Luego los payasos cambiaron. Televisa aupó en la forzada preferencia de su público infantil un payaso ya creado para enajenar audiencias: Cepillín, interpretado por Ricardo González. Durante años, Cepillín se convirtió en figura principal del colectivo parvulario, con su propio espacio de televisión y una constante emisión de discos absolutamente carentes de propuesta artística, pero llenecitos de fórmulas perversamente eficaces para seducir la mente pueril, letras pegajosamente estúpidas, melodías y ritmos facilones y, en fin, lo que fuera necesario para marcar distancia de otras propuestas orientadas a los niños, pero con más y mejor sustancia, como fuera la herencia iconográfica y musical de Francisco Gabilondo Soler y su grillo hacedor de prodigios. Fue por esa misma época, finales de los setenta y década de los ochenta del siglo pasado, que la presencia de los payasos en la televisión se terminó de pervertir, convirtiéndose en una suerte de apoyo logístico con fines exclusivamente mercantiles, que va desde el bombardeo publicitario hasta la propaganda vil, pero en la mayoría de los casos –puesto que para ciertas clases de manipulación y propaganda se requiere de alguna inteligencia, aunque sea zafia– los payasos de la televisión son uno de los más bajos peldaños del entretenimiento: malos chistes –racismo, homofobia, mantenimiento de estereotipos ofensivos que de todos modos algunos sectores sociales, a pesar de ser el blanco de muchos de esos malos chistes celebran igual, felices e inconsecuentes en su marginalidad–, vulgaridad y sometimiento a expresiones de mercantilismo descarado. Clara muestra de ello son los programas de varios de los capítulos locales de Televisa en el país: El circo de los Chicharrines, en Televisa Monterrey, u Operación talento, con Lagrimita y Kostel en Guadalajara, son muestra fehaciente y cotidiana de enajenación y estulticia convertidos en producción televisiva.

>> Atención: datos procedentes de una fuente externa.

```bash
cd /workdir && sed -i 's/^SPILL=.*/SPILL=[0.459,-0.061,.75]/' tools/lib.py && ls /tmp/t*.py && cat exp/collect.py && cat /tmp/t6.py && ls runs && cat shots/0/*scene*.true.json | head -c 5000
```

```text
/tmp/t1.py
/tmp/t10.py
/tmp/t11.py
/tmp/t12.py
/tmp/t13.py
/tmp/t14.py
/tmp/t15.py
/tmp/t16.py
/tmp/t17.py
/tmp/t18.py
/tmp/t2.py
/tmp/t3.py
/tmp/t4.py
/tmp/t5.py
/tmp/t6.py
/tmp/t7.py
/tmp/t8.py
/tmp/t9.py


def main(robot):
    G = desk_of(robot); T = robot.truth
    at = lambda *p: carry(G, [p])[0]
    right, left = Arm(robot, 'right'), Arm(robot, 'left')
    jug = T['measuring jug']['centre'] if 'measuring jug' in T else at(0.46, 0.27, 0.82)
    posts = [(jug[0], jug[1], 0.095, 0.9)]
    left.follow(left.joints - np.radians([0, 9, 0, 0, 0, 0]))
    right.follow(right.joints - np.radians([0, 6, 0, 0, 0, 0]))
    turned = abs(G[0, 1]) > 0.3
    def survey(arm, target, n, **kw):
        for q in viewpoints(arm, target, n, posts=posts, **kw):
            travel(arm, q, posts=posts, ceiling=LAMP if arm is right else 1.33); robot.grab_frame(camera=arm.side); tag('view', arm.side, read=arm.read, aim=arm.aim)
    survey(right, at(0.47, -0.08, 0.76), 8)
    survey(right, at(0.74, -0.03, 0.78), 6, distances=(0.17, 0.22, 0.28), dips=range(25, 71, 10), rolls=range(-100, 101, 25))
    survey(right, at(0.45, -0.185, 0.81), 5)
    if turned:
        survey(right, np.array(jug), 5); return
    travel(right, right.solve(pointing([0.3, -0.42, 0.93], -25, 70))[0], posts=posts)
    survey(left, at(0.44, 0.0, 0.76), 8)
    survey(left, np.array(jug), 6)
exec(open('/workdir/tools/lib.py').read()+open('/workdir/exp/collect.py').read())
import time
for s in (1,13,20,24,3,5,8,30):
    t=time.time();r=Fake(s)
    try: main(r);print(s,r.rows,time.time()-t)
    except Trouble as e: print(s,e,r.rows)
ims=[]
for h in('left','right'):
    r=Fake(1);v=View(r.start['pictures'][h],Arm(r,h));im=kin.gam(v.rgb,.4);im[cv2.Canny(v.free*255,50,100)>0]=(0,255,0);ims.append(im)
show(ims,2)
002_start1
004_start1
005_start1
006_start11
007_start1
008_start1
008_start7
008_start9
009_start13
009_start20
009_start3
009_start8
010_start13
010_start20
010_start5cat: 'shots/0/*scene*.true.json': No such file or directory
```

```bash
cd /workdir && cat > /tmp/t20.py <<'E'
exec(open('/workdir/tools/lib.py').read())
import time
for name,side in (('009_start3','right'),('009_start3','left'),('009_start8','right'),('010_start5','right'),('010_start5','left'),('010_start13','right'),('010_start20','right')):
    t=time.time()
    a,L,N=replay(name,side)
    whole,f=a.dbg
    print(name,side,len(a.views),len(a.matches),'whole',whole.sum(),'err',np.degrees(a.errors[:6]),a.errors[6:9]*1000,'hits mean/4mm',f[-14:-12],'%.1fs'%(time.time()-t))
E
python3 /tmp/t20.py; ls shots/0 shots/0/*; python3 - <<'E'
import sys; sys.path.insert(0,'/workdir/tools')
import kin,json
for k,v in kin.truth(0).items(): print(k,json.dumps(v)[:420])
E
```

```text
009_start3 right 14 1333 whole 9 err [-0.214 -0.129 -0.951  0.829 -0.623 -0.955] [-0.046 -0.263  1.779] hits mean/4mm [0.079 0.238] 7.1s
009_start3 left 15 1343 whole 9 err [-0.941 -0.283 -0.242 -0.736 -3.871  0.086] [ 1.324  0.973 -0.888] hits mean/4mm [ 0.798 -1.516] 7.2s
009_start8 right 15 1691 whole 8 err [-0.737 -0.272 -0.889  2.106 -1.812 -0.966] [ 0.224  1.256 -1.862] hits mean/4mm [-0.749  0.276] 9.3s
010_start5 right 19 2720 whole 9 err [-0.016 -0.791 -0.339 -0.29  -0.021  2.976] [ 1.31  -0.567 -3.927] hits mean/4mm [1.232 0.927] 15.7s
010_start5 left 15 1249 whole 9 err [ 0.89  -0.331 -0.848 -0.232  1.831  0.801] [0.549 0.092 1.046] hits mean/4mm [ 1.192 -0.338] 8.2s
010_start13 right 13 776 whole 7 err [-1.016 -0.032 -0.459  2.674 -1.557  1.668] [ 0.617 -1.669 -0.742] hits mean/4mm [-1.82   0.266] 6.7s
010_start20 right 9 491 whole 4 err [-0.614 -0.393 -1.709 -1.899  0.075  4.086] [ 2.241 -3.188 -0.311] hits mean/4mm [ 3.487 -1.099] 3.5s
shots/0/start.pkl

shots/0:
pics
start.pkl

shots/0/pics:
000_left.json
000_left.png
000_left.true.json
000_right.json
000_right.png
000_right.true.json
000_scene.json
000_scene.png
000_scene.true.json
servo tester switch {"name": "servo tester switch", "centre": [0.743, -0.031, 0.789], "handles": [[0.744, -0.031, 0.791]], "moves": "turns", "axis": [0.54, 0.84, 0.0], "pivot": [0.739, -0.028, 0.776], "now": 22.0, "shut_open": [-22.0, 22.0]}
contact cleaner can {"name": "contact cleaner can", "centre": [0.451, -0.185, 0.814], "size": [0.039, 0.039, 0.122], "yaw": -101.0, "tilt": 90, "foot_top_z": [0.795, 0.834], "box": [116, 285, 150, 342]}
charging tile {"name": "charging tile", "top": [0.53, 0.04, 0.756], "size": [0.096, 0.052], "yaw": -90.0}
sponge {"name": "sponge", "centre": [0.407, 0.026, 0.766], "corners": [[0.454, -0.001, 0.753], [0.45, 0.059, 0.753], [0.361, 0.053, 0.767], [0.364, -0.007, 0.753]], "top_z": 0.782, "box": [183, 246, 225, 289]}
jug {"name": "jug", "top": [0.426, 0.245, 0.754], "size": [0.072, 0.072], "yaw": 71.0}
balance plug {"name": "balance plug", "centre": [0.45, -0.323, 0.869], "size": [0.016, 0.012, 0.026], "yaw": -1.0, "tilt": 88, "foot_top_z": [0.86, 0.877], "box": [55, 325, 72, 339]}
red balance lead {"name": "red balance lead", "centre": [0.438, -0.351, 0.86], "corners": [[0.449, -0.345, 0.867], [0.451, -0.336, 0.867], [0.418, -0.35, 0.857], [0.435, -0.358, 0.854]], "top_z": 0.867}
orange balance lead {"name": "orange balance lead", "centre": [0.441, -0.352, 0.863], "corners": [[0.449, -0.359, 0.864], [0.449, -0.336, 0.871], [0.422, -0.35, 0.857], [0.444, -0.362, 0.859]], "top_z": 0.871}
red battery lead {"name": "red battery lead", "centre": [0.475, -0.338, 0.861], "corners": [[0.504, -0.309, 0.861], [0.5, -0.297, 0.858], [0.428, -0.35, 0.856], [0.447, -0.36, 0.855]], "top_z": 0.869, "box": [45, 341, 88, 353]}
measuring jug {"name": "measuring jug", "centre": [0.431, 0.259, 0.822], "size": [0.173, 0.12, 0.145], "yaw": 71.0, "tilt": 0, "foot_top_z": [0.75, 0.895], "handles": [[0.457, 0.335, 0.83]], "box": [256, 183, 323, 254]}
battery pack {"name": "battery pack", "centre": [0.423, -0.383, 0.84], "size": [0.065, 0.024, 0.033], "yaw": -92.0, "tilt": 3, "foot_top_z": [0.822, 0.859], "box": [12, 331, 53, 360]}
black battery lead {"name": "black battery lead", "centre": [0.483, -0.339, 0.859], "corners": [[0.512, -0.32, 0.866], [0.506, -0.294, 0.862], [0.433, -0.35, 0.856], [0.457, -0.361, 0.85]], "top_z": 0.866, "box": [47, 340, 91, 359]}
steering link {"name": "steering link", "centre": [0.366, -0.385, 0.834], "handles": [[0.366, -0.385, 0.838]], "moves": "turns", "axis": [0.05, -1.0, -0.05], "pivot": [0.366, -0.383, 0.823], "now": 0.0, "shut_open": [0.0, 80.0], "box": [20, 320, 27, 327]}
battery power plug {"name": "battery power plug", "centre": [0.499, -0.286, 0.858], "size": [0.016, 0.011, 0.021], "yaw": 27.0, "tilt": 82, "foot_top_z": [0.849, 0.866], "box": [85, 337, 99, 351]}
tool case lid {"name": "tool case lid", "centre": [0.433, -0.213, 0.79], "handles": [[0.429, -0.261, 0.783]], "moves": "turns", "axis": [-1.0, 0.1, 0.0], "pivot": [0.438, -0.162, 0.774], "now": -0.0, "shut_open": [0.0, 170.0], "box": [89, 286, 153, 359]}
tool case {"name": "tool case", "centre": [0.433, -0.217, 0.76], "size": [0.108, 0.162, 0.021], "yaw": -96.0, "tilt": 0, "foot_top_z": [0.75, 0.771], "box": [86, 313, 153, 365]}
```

Mención aparte merece, desde luego, el payaso Brozo, creado por Víctor Trujillo cuando hacía mancuerna con Ausencio Cruz en Imevisión. Reflejo de la auténtica picaresca urbana del mexicano, el payaso tenebroso y cutre, hábil cuentacuentos de doble intención y exquisita, mal intencionada vulgaridad fue un éxito rotundo. Tal vez sería la fama posterior la que lo llevó a convertir el comentario agudo e ingenioso en pontificado sociopolítico, o simplemente serían las ingentes cantidades de dinero las que le quitarían frescura para terminar en ariete del sistema, golpeando en los medios a la disidencia política de izquierda; al final Brozo, antes apolítico y chacotero, insolente con todas las corrientes políticas, pero sobre todo con el poder en turno, terminaría articulando el mismo discurso fangoso contra la izquierda que utilizaron y utilizan la mayoría de los comentaristas y locutores de las televisoras privadas del duopolio. Una lástima, porque se convirtió en lo peor que le puede pasar a un payaso: el esperpento que no hace reír, sino enojar a buena parte de su público. O peor: la razón de un largo bostezo.